The Girl Who Would Be King(44)
Still, him missing me seems like too much to hope for.
And I’m not sure why I care. It’s not like he’s in my life anymore, but I catch myself hoping for it in spite of myself.
When I get tired of the innocent little things – like sitting on the beach – I return to crime. I rob a jewelry store, a convenience store, and an Apple store because I decide I need a laptop and an iPod. I steal like twelve laptops and throw them all in the Los Angeles River (which is more like a crappy concrete canal) except one that I keep. I do the same with the iPods and iPads – keeping a sleek silver iPod and none of the iPads. I steal a shiny car from a dealership at four a.m. one Saturday night, but crash it into the Los Angeles river the next night after realizing I prefer my bike.
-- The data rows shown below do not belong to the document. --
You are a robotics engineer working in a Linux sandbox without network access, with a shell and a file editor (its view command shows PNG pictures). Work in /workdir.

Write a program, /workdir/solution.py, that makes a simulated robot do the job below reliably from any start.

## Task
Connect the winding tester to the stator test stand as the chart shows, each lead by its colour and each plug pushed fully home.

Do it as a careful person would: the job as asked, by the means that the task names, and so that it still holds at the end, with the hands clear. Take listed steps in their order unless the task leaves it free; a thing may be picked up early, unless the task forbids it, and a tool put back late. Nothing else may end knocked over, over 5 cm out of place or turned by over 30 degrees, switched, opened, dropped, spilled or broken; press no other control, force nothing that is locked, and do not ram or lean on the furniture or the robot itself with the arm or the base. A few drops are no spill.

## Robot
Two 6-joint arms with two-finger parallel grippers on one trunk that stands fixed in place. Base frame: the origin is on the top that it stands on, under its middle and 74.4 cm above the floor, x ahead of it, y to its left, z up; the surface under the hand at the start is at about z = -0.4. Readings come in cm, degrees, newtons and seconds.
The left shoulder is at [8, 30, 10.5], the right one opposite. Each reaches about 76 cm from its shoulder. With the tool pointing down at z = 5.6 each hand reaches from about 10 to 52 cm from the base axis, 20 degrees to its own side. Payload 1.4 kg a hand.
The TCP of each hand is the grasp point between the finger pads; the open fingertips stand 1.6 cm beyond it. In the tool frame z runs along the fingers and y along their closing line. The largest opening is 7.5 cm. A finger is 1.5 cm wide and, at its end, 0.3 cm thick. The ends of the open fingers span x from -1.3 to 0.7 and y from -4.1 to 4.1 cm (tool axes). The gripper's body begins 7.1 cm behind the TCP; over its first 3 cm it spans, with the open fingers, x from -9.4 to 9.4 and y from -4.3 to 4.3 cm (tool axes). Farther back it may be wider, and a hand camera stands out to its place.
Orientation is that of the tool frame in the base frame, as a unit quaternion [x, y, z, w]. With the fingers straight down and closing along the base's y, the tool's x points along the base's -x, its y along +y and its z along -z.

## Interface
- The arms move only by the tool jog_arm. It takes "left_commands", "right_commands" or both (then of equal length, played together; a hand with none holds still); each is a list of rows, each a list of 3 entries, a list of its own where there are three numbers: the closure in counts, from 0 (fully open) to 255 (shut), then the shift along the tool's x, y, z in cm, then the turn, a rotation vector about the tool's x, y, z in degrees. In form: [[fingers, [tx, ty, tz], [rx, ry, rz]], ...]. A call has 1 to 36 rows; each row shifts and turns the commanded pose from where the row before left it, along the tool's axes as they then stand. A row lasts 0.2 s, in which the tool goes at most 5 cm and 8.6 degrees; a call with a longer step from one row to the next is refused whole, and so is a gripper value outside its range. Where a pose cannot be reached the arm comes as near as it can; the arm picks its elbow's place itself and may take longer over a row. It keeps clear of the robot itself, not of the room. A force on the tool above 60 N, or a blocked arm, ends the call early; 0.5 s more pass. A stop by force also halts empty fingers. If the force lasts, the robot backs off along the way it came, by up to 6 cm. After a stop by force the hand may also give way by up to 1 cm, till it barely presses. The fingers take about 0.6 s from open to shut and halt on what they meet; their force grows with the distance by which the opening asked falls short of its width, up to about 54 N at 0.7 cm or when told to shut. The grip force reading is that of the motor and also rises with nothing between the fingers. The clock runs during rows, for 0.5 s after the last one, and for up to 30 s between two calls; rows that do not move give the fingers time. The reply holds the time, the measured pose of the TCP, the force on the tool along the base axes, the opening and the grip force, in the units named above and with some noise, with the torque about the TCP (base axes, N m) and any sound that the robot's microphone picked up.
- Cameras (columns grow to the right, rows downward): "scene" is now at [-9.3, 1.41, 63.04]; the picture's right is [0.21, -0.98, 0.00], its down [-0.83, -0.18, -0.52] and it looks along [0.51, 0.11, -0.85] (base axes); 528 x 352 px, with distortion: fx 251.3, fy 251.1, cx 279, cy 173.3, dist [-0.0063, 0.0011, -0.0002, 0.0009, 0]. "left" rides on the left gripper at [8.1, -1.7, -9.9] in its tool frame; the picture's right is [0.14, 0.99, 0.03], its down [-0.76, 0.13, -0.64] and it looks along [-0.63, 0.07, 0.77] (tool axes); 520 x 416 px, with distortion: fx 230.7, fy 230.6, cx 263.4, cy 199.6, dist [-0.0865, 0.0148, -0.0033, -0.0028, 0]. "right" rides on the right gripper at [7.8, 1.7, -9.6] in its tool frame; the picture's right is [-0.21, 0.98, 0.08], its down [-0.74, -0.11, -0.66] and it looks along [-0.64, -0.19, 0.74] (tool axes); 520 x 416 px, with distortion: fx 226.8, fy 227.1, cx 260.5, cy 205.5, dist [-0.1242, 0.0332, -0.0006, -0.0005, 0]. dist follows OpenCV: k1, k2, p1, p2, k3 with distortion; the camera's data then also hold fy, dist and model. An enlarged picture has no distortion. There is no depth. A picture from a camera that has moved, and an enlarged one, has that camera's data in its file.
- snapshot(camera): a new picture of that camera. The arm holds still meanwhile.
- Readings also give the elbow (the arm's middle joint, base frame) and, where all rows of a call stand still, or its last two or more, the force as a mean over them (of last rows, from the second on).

I’ve gotten used to my lame motel rooms, but frequently consider what my other options might be. I don’t know anything about buying a house, or renting one, or what might be involved if someone needs my name.
I don’t even know my social security number – or if I have one.
I dream foreign things. Up until now, dreams were infrequent at best, but ever since I read about the stone – ever since I felt whatever it was I felt at Joan’s carnival – the dreams are different. In one, I’m commanding an epic battlefield of men engaged in bloody battle. I fly above them becoming fat on their kills. Sometimes, I turn into a crow, sometimes I turn into three. In another dream, I’m a slithering snake swimming through a river tinged with blood and emerge from it a cackling old woman. In another I run through forests, low to the ground and hunting something – it’s men. I’m hunting men. When I catch them, I tear them to pieces with my wolf jaws and then roll around in their blood, covering my fur with it and howling at the moon while strange women, all who remind me of Delia but are not Delia, watch from the trees, their pale eyes reflecting the moon sharply like mirrors. When I’m done I take to the air, my black crow feathers light on the breeze. Sometimes I think I see Delia – sometimes I know I do – but she never speaks to me. If I wasn’t so bored, I’d say I’m going crazy, but since it’s the most interesting thing that’s happened in weeks I just shrug it off.
I chase boredom away one day by driving up the coast through Malibu. I turn onto an abandoned drive and follow a road toward the ocean. A remote house far off the road and overlooking the beach sits there sadly, proudly. It reminds me of me. I watch it for a week before breaking in. It looks like people haven’t been here in months and there are no immediate neighbors, no mail comes, no paper. When I get inside I also find no telephone, electricity, or cable – it sucks about the cable. The water works though, and the gas must be on because I can get hot water in the bathroom. There’s an inch of dust on most everything.
I move in with my three duffel bags the following day. I park my motorcycle in some bushes near the south side of the house and I keep my stuff all in one place near the big sliding doors so that if anyone shows up suddenly I can climb down the rocky ridge with my bags in an instant. I figure I can hear someone coming if they even pull into the drive off of the main road. It happens a couple times, people lost or exploring, but they always turn around before getting too close. It’s a pretty sweet pad. The house is set awesomely above the beach, with a huge stone deck and pool overlooking the ocean. It’s been chilly out, but I don’t really get cold, and so I sleep most nights in the hammock or on one of the chaises on the patio, preferring the sounds of the ocean and the sky to the false quiet of the house and the overly decorated, dusty rooms.
The pool is empty and, after a few days staring at it, I fill it up with a hose I find in a side yard. It takes nearly a day to fill it up. That’ll be a big water bill – glad I won’t be here when it shows. I’m sure I’m not doing it right, that people don’t usually fill pools with hoses, but I don’t care. It looks great and I catch myself staring at the water for whole hours without looking away. I find chlorine in the garage and guess at how much to add. I get pretty close I think because it smells a bit but doesn’t sting my eyes when I get in, although maybe my eyes are immune. Guess I’ll never know, unless I have a pool party with some non-super-powered folks. Yeah, that’ll happen.
I don’t actually know how to swim, but I figure it’s high time I figure it out and I’m not about to sign up at the local Y for some baby swim lessons.
As I wade in a sudden bit of fear overtakes me. It’s a good motivator though and so I go all the way in, fast and hard. It’s not pretty at first (I look like some kind of half-drowned rat doing a half-assed dog paddle) but I like how the water feels and in a couple days I’m not so bad. After that I start swimming every day. Both because I like it and because I’m bored out of my goddamn mind. I suppose it’s also because I’m avoiding the fact that I have no idea what to do next.